看着宝珠去了卧室,他才舒了口气,开始打量宝珠的住处,不过她警惕性还是太低,等会一定要告诉她,陌生男人一定不能带到家里来。
家里很简单,靠窗的位置摆着一套白色的圆桌,四椅。布艺的沙发对着电视。一看就是新搬来,东西新,也少。他的眼光转到门口,忽然滞了滞,有点不大相信,走近一看。
这是一套渔具,他看着那高尔夫球杆袋,犹豫了一下,抽出里面的鱼竿,在他认识的人里面,有一个人也喜欢用高尔夫球杆袋,装鱼竿儿。
鱼竿一上手,他的心就一沉。视线顺着一路由细到粗,慢慢移到鱼杆顶端,那里一个大大的“福”字,刺的他眼睛生疼,拿着那鱼竿愣在了那里。
旁边的门响,传来有人拿钥匙开门的声音,他猛然心惊,心扑通扑通跳起来,几乎已经到了嗓子眼儿,转眼,一个中年妇女拿着两个超市购物袋,走了进来。
一对上他,那女人也愣了。
乾启这才想到,刚刚宝珠说过她们家的阿姨,想来就是这一位了。点了点头。
那阿姨,却好久才回神儿,往客厅走却对着卧室方向说:“啊,太甄小姐,我来啦!”转身对乾启点点头,也不知怎么称呼,拿着东西飞快去了厨房。心里嘀咕着,这太太手脚可真快,婚没离,下家都找好了。还是个这么俊的。
乾启的脸色却越发的难看,她刚想叫太太的吧,临时改了口。
宝珠换了衣服出来,看见他站在门口发呆,又望了望厨房,奇怪道:“手里拿个鱼竿做什么?”
乾启转身,慢慢地把鱼竿放回去,不经意地问:“你的?你喜欢钓鱼?”
“别人的,在这里放一放。”宝珠说,走过去,拿起那件石榴红色镶黑色貂皮领子的大衣,这衣服和乾启常穿的,一看就是同一种风格。
她伸袖子穿上,“还挺合适。”站在客厅里,望着乾启说:“既然已经做好,我就收了。

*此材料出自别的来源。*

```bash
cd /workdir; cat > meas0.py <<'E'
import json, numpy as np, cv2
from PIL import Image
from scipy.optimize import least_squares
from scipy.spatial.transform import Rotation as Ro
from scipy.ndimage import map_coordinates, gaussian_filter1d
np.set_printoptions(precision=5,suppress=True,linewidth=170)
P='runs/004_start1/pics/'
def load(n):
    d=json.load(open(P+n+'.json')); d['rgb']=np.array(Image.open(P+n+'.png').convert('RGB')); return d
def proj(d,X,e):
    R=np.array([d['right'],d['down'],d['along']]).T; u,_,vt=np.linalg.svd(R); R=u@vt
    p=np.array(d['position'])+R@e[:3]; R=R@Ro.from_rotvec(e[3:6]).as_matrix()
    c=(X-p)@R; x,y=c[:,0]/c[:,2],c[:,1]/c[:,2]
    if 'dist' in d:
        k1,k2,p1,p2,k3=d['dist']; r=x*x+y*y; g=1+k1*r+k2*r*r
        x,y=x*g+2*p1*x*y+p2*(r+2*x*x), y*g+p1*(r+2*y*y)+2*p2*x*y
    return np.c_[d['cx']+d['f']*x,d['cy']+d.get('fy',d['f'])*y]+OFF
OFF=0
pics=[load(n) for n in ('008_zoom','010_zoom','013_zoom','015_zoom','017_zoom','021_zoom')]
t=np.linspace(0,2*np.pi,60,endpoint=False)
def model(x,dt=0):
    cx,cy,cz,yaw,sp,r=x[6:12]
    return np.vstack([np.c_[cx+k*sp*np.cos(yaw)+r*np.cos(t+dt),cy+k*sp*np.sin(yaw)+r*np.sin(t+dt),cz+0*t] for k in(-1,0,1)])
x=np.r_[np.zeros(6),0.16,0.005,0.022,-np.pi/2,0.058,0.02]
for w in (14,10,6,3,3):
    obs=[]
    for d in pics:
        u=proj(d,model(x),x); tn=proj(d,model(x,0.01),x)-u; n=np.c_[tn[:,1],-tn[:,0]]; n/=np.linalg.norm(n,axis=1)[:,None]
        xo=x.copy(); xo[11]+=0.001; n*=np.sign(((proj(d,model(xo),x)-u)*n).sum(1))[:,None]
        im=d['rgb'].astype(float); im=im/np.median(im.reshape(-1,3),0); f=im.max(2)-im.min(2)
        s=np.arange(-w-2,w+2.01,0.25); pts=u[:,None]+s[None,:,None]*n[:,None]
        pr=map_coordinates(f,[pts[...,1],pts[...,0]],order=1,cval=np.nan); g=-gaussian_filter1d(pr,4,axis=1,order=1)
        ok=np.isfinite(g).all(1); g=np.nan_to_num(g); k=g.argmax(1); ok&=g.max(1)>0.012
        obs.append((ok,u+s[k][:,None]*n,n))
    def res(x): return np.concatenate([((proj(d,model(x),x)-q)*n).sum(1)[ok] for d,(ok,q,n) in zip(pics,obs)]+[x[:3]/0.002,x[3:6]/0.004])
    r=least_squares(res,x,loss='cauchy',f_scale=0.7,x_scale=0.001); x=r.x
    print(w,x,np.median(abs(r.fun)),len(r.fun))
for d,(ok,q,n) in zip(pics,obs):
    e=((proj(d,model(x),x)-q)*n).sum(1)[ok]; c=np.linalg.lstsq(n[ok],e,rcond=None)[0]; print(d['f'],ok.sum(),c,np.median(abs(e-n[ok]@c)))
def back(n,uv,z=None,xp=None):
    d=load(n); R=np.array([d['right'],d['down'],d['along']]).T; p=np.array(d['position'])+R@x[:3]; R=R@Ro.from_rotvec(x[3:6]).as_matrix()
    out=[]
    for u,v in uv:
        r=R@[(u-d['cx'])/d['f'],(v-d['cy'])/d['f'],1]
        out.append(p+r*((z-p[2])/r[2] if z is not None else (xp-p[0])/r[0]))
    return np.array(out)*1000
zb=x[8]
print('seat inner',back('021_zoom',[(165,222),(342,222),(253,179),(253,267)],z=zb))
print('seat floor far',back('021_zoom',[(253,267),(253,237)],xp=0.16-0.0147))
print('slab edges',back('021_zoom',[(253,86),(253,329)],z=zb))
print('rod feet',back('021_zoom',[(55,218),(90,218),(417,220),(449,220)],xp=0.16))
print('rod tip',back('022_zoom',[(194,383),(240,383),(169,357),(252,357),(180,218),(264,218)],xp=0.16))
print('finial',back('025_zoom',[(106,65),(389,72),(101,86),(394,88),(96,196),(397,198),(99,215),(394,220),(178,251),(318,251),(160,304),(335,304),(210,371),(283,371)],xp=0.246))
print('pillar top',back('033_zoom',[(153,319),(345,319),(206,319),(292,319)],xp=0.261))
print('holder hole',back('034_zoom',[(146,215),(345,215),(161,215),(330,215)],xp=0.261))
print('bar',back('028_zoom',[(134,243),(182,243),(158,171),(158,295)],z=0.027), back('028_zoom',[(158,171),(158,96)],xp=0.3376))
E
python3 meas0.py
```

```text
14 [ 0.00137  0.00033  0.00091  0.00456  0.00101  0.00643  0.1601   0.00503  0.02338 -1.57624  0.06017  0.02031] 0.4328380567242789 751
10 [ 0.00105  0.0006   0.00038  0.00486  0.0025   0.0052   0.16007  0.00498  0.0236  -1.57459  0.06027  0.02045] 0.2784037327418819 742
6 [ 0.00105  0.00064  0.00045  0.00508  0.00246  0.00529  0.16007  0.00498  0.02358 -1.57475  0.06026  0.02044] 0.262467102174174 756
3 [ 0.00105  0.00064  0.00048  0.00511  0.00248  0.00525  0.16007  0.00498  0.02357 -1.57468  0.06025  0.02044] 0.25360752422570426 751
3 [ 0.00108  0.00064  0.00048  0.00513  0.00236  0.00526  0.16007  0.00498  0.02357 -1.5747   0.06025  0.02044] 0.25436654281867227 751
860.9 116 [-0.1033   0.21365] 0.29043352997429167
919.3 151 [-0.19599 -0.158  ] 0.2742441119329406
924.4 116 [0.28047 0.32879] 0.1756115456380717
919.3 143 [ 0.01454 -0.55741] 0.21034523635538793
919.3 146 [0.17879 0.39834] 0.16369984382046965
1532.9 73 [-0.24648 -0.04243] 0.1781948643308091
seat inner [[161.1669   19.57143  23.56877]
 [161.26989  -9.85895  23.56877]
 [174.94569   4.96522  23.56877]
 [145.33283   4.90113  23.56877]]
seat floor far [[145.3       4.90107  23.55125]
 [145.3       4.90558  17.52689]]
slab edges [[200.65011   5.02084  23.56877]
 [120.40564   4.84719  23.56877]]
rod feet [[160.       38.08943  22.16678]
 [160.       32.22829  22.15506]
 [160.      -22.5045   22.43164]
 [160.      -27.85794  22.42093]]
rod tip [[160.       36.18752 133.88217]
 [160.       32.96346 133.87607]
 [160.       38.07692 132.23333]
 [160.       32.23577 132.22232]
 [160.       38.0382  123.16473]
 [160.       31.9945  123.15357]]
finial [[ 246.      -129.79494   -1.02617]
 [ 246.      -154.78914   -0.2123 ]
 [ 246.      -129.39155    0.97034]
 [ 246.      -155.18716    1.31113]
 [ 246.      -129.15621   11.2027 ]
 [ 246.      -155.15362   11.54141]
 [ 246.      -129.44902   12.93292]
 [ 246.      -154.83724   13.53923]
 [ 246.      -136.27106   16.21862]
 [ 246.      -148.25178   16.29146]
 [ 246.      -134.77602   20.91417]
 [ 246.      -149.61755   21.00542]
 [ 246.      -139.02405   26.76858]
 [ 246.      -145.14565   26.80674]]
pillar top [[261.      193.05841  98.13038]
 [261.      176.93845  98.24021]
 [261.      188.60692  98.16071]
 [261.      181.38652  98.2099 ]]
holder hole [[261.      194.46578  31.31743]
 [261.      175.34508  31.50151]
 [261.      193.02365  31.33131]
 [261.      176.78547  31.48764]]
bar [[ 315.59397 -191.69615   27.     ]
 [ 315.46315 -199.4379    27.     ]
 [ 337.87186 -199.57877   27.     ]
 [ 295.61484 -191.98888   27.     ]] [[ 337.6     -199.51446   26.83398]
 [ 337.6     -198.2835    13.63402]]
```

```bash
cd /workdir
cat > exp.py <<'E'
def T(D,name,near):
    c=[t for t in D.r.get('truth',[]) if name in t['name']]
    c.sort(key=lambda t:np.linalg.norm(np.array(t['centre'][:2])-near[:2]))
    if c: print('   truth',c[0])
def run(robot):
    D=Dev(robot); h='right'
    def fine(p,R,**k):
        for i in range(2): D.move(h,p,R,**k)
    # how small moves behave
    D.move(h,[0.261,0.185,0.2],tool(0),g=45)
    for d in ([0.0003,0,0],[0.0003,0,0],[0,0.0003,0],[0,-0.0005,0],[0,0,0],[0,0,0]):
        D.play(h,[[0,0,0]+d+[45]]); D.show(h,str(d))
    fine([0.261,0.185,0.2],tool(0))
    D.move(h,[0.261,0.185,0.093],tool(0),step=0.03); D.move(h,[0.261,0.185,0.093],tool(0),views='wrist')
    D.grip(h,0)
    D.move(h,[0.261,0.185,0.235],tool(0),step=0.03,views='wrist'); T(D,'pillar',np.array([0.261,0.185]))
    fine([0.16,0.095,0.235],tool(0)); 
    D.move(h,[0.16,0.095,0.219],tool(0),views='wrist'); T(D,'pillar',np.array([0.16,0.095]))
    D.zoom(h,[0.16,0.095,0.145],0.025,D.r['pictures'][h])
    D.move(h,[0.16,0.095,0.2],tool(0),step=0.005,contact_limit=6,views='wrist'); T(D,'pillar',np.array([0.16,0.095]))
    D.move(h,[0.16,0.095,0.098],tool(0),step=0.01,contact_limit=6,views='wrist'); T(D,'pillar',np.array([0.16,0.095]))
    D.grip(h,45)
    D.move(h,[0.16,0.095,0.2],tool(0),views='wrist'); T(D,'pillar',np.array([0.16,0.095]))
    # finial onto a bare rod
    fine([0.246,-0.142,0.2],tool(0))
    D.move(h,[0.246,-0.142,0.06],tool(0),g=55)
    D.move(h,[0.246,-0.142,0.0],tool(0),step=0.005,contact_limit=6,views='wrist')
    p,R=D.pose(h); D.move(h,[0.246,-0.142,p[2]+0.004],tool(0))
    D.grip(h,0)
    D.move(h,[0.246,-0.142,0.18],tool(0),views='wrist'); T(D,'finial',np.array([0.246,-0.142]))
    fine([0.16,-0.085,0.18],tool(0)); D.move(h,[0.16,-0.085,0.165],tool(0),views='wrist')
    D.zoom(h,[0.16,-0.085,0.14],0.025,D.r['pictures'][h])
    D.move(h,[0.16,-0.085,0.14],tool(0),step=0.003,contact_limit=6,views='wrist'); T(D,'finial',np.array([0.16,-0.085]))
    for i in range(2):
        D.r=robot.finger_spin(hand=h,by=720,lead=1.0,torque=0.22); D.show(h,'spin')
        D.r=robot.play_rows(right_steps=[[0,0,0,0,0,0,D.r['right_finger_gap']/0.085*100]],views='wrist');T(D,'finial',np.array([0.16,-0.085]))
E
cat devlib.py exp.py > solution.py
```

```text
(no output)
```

给钱,你肯定也不要,改天我还人情给你,帮你掌眼买个好东西。”
乾启生硬地点头,望着她。
本是清艳的人,穿上这种亮色,那真是华贵绝丽,比自己想像中还漂亮,还好看。可是他的心里,却渐渐地冒出苦涩来。想笑,却连一个笑也挤不出,木呐地说:“我刚想起来还有事,看到你没事我就放心了。就不陪你吃饭,我先走了。”
“哦,那好,你去忙。”宝珠也不拦他,开了门送他出去。
乾启一路开着车,心里,乱的不得了。最后想了想,开车找向诚去了。
向诚还在睡觉,床边一动,他就被人粗暴地晃醒了。
睁开眼一看是乾启,他立刻用被子捂上头,“车都被你开走了又想要什么?你现在别在我面前出现,我看见你太痛苦。”
乾启的声音飘忽着传来:“你到我家去,我那几辆车?你看上哪辆?都可以开走。”
向诚一把拉下被子,翻身而起:“你怎么了?平时最宝贵你那几辆车,不是说都是你老婆吗?!”
乾启心里默默说,“我现在想要一个真老婆。”
“好久没见周达了,他最近在干吗?上次吃饭见他,带的那女的,还跟着他吗?”乾启问。
向诚更是狐疑,“你怎么了?”
“问你就说!”乾启不耐,这才想起来大衣都没脱,站起来大衣一脱,一把甩到向诚的床上。
带着压抑的怒火。
向诚愕然,这人平时最爱漂亮了,车呀,衣服呀,千万不敢碰他的。今天脾气不好,还是顺着他,想了想说:“啊,那个女的,好像听说跑路了。不过他又泡上一个新的,比上次那个还漂亮。听说,才养起来没多久。”
“养到哪儿了?”乾启语气像派出所的。